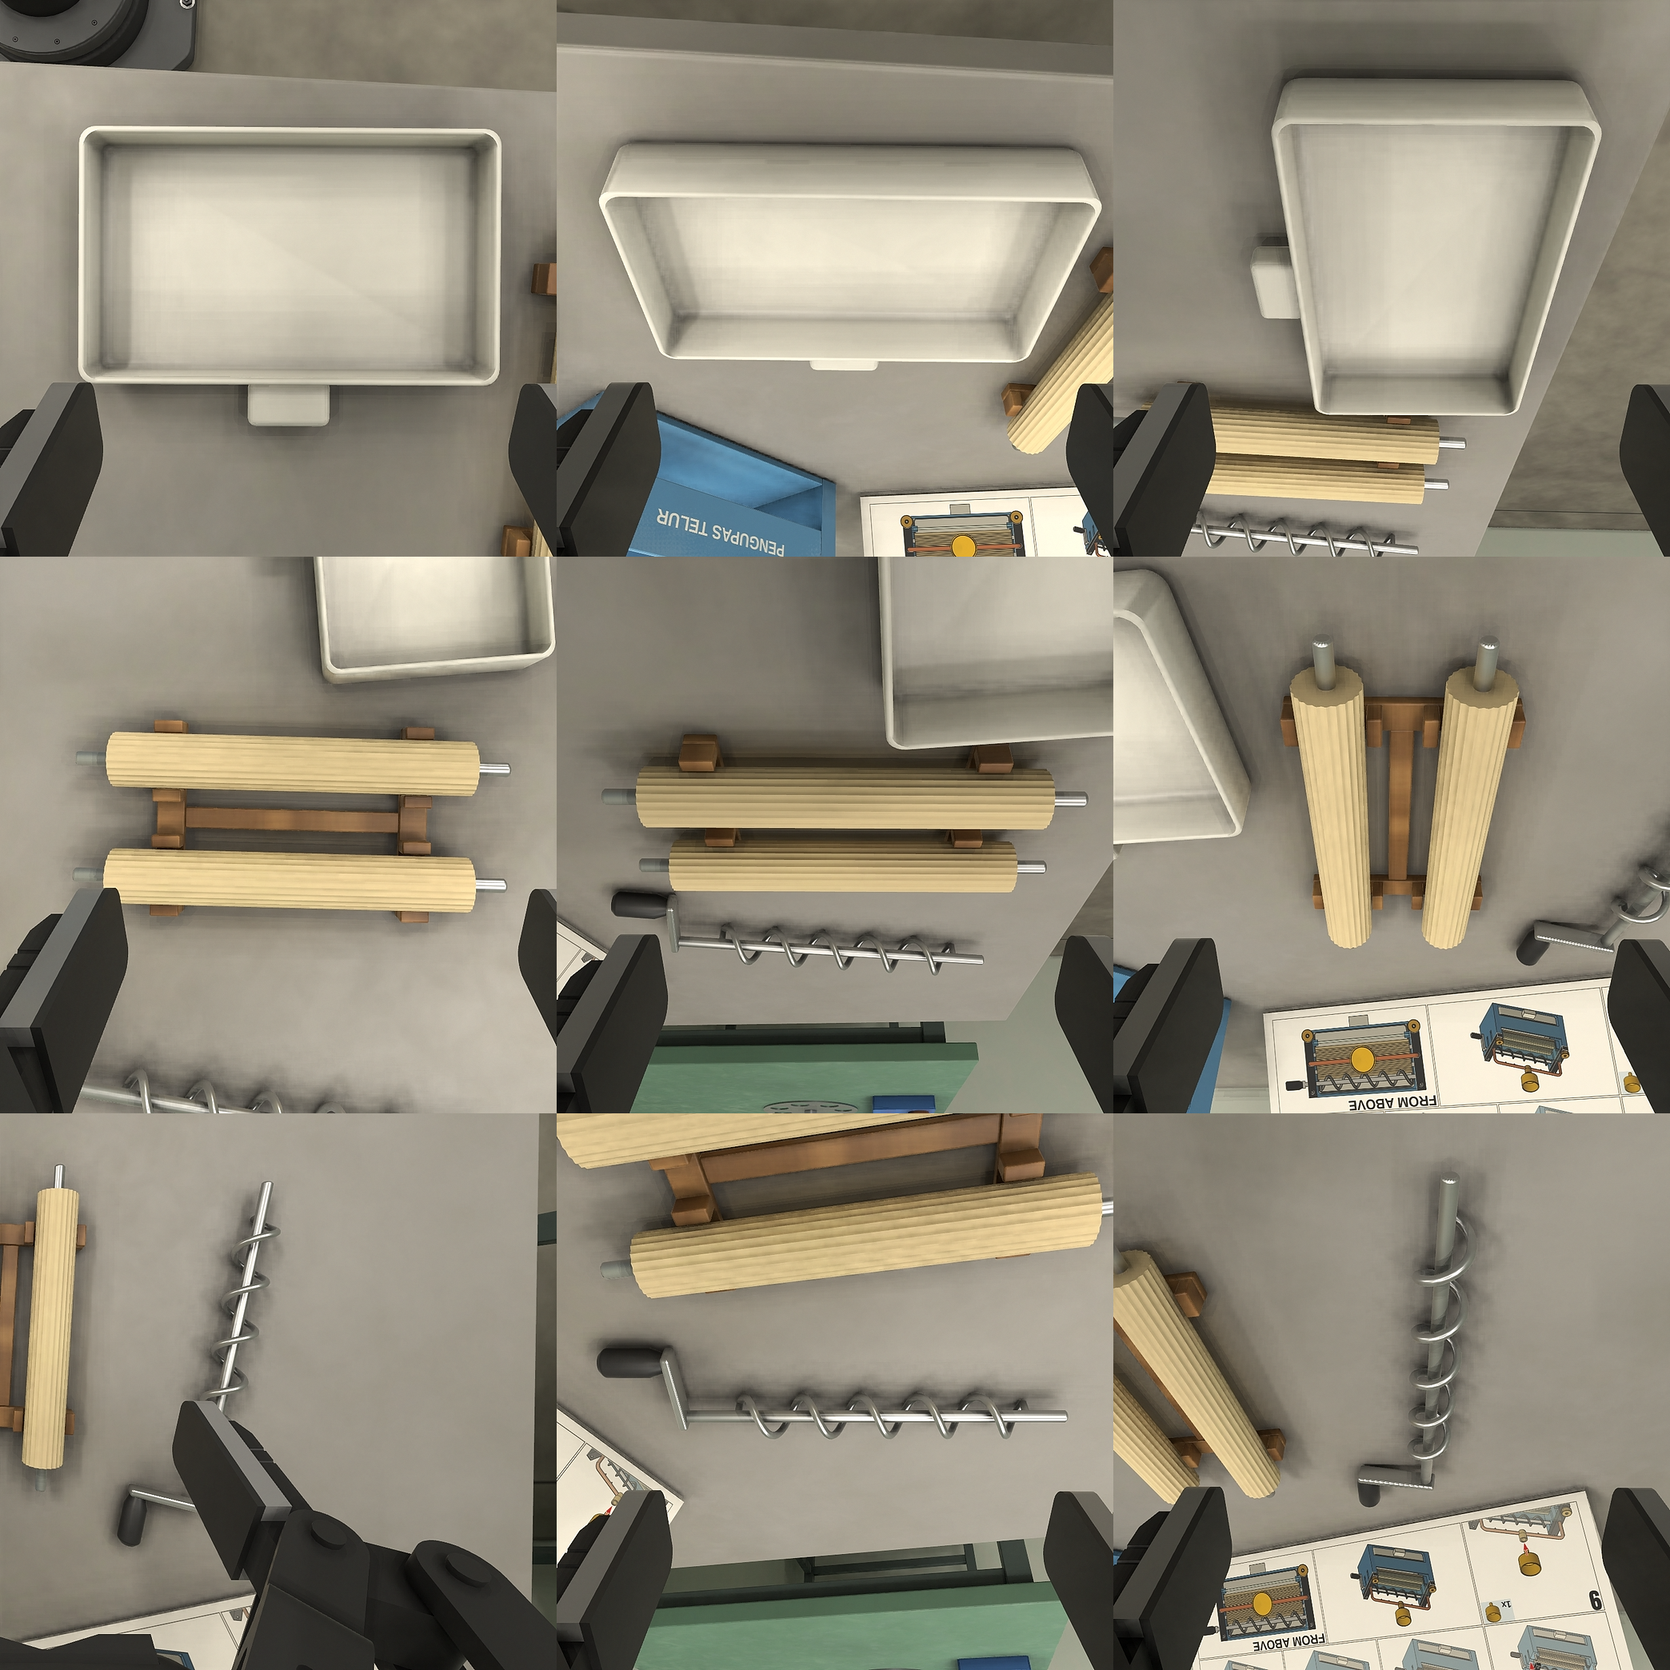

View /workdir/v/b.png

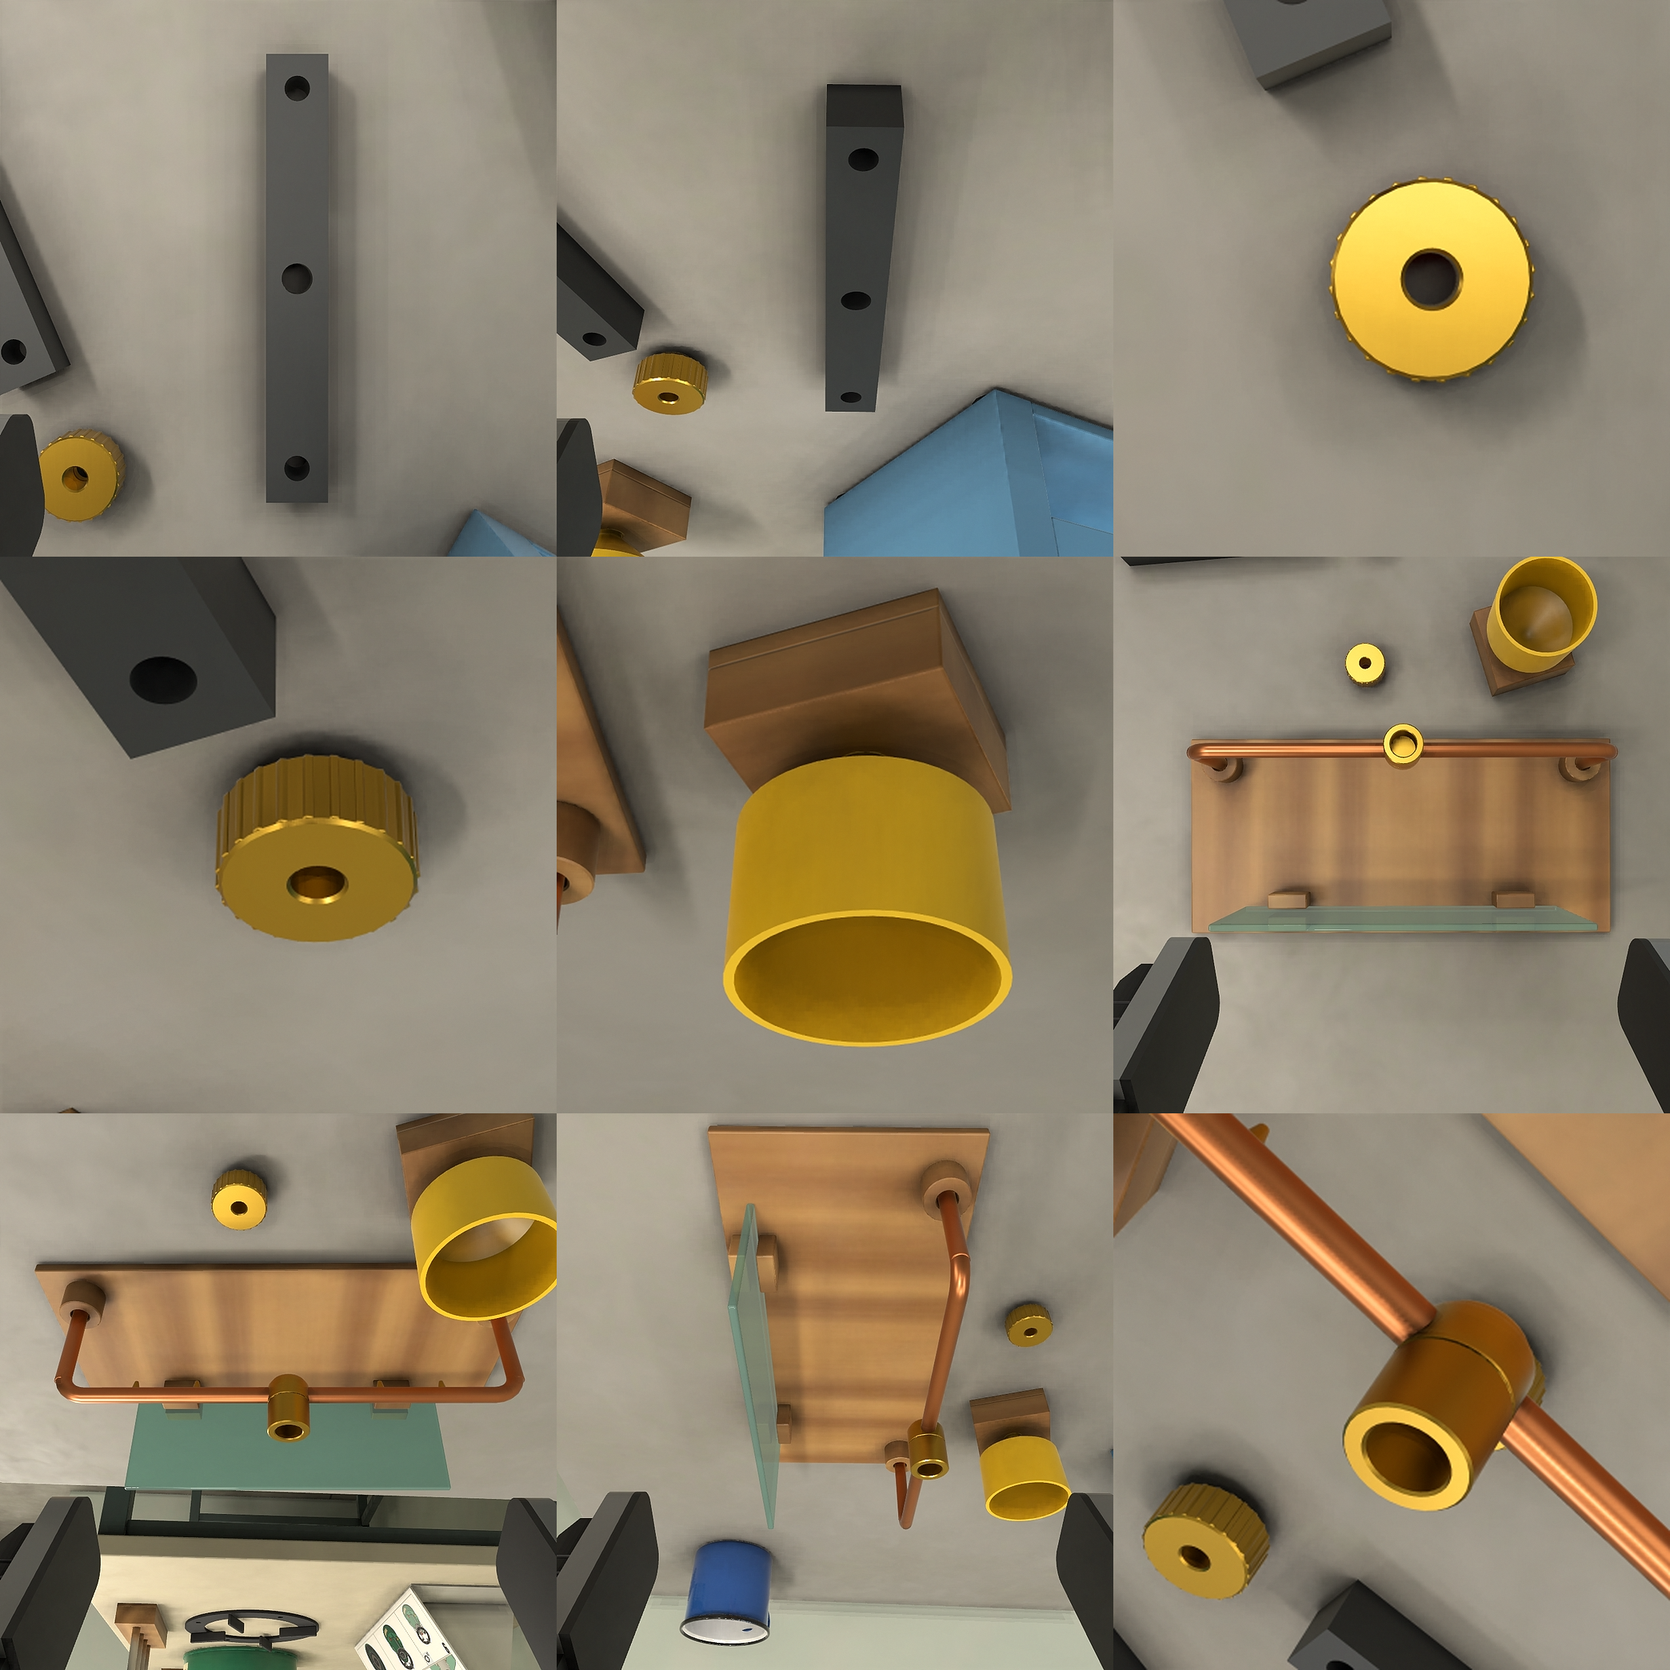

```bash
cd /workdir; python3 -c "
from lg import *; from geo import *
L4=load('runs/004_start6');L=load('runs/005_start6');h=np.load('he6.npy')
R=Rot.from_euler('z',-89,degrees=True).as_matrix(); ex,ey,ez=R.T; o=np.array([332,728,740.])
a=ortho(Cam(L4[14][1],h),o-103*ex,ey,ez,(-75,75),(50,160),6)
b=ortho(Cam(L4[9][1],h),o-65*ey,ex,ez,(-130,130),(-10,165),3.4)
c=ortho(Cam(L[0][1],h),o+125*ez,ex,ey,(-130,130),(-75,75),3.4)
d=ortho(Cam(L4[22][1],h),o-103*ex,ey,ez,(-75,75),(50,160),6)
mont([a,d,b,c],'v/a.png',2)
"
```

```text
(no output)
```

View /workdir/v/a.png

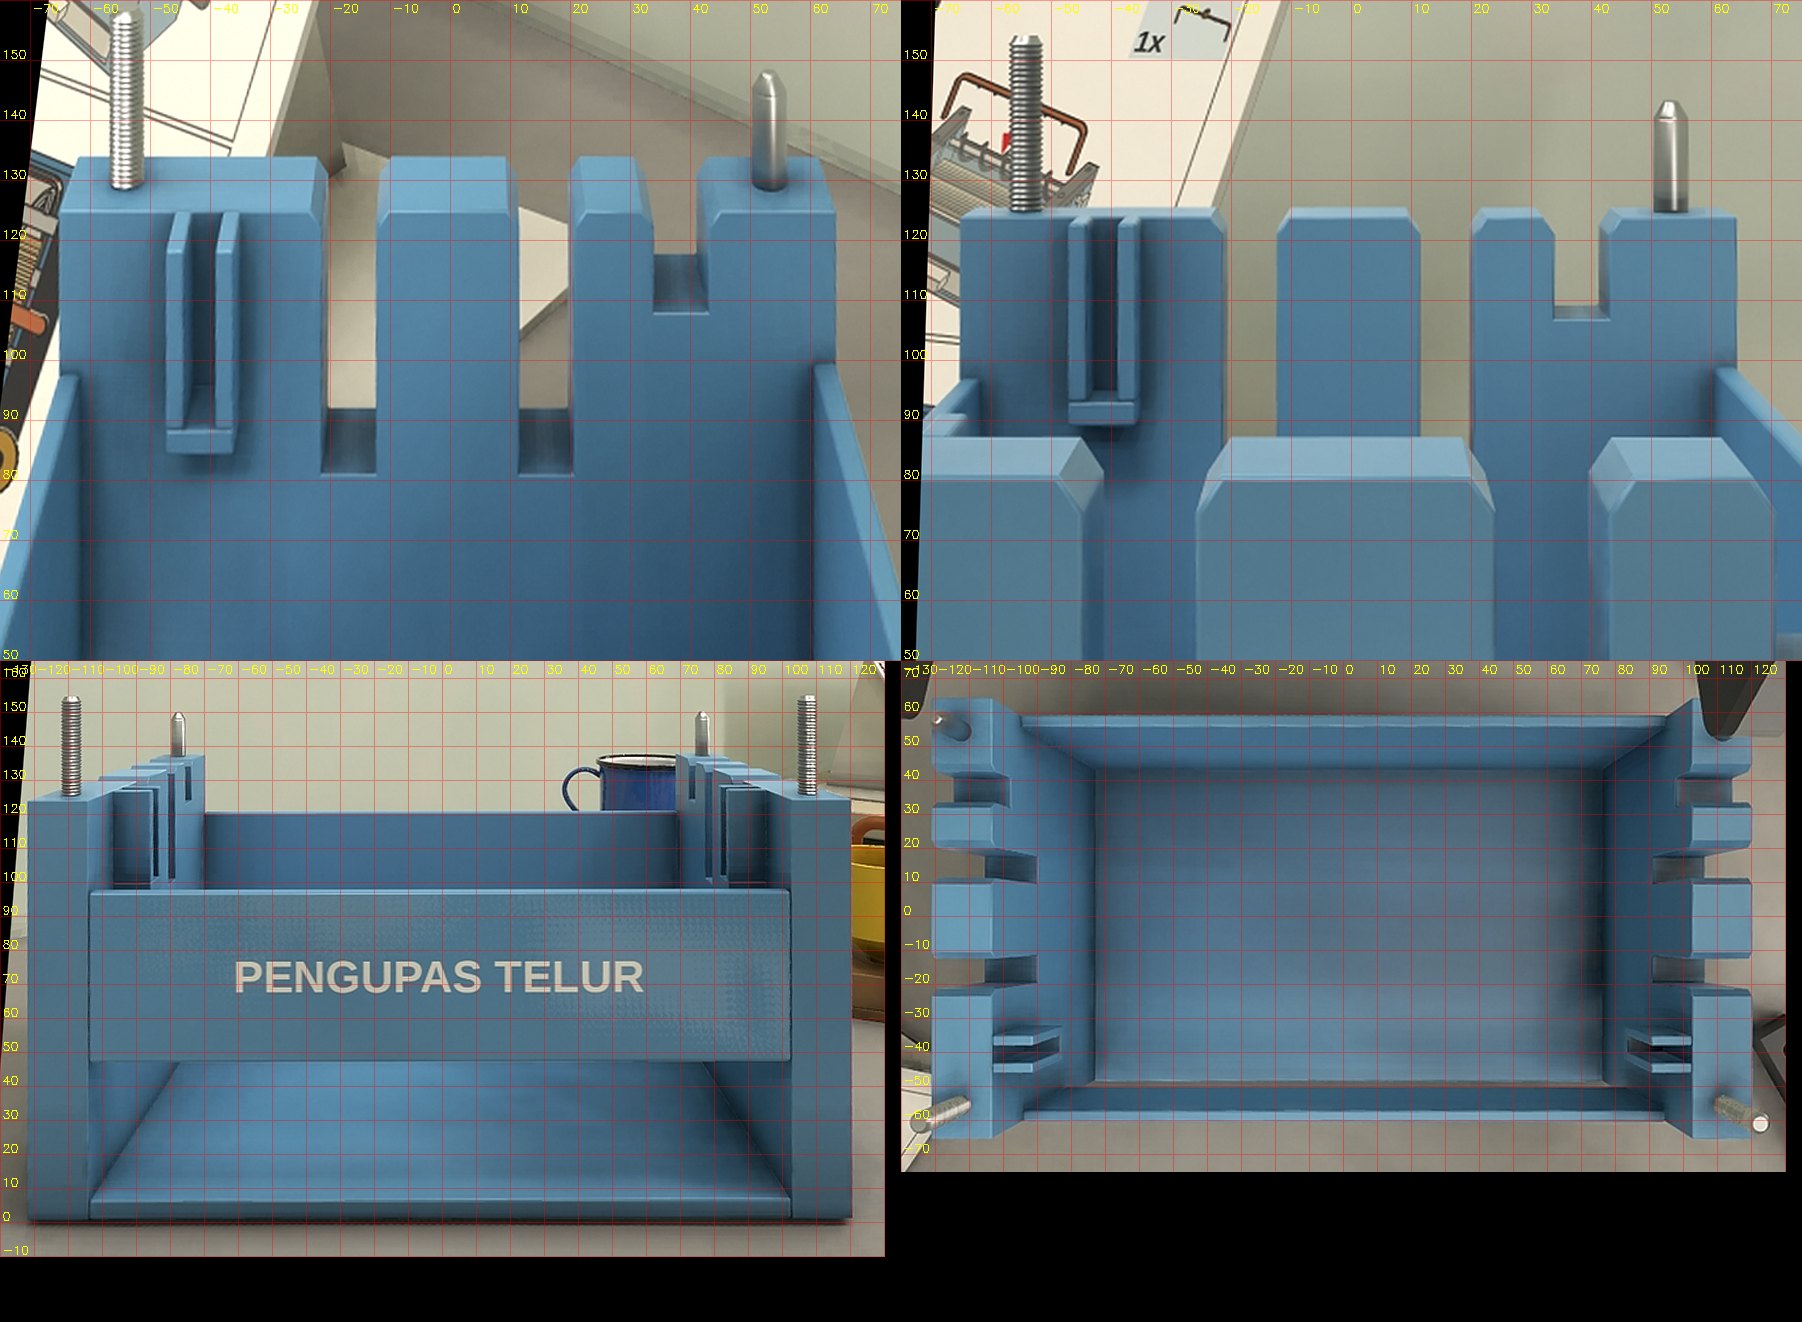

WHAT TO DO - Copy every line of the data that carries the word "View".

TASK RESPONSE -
View /workdir/v/b.png
View /workdir/v/a.png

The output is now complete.